Structural and optoelectronic properties of epitaxial Ni-substituted Cr2O3 thin films for p-type TCO applications

Abstract

Transparent and conducting epitaxial thin films of pristine chromium oxide (Cr2O3) and nickel (Ni) substituted Cr2O3 were deposited on the sapphire substrates using pulsed laser deposition (PLD) technique. Co-precipitation method was used to prepare targets of Cr2O3 nanomaterials with varying Ni content (i.e. x = 0, 0.03, 0.05 and 0.1). In-plane diffraction (i.e. ϕ-scan) measurements confirmed that all thin films were epitaxially grown on sapphire substrates. X-ray diffraction (XRD) patterns illustrated that all thin films orienting along (006) plane only and crystallize in the rhombohedral structure of Cr2O3, and structure remains unchanged with Ni-substitution. Consequently, Cr cations were replaced by Ni counter-cations in Cr2O3 structure, which lead to the delocalization of holes and improve mobility. Moreover, an increase in Ni-content also leads to upsurge in the carrier concentration.

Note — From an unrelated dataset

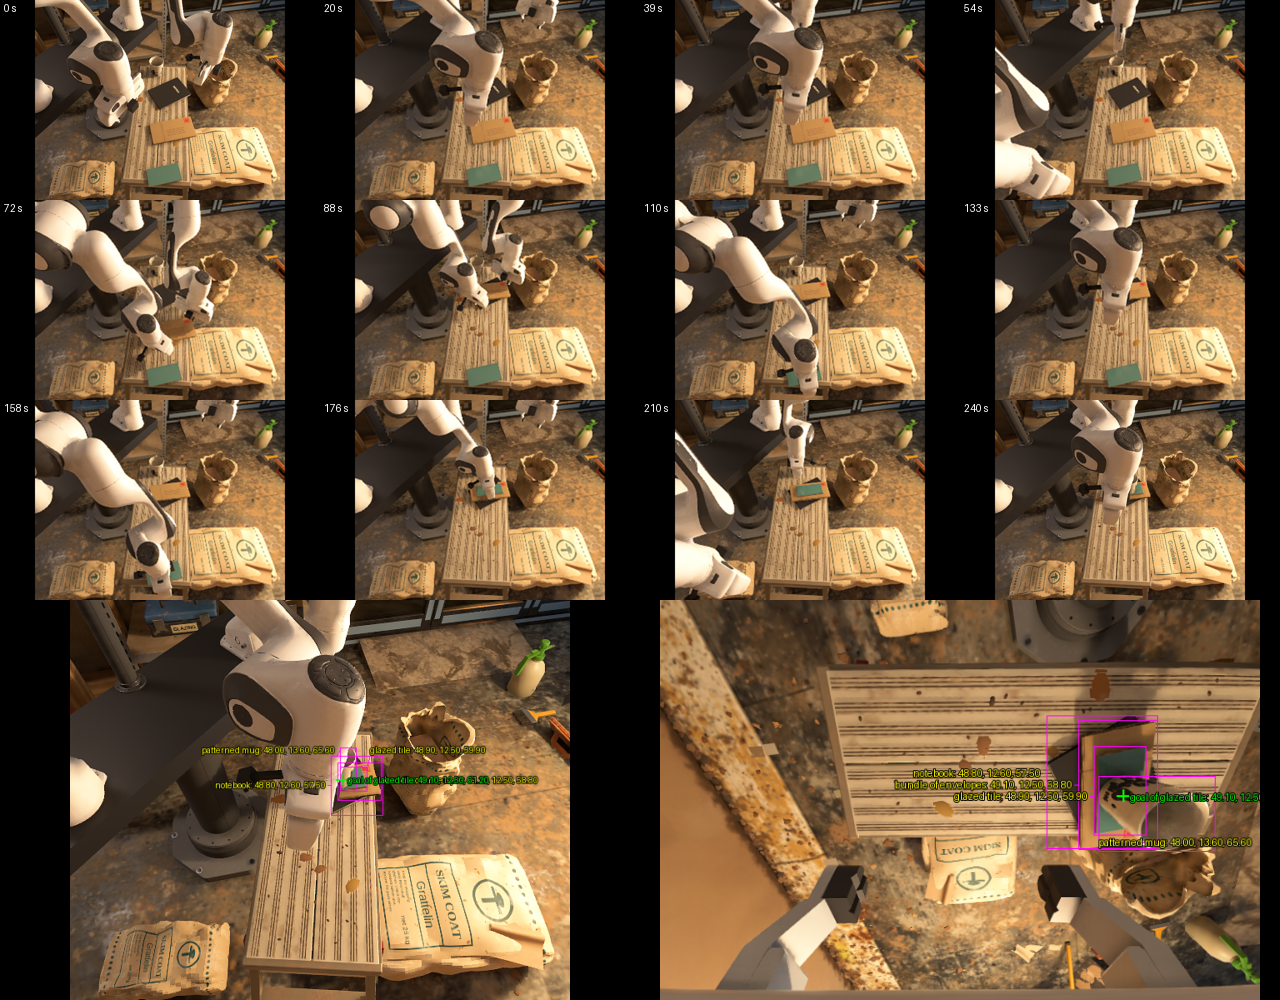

Hence, both factors contributed to the improvement in Ni-substituted Cr2O3 thin films' conductivity and retained the p-type character as well. UV–Vis spectra demonstrated that pristine Cr2O3 thin film acquired an optical band gap energy of 3.64 eV, decreasing to 3.48 eV with Ni-substitution. Furthermore, optical transmittance spectra illustrated the average transparency of 77–81% for as-deposited thin films in the visible region. Therefore, this material can render a wide variety of applications in the field of optoelectronics.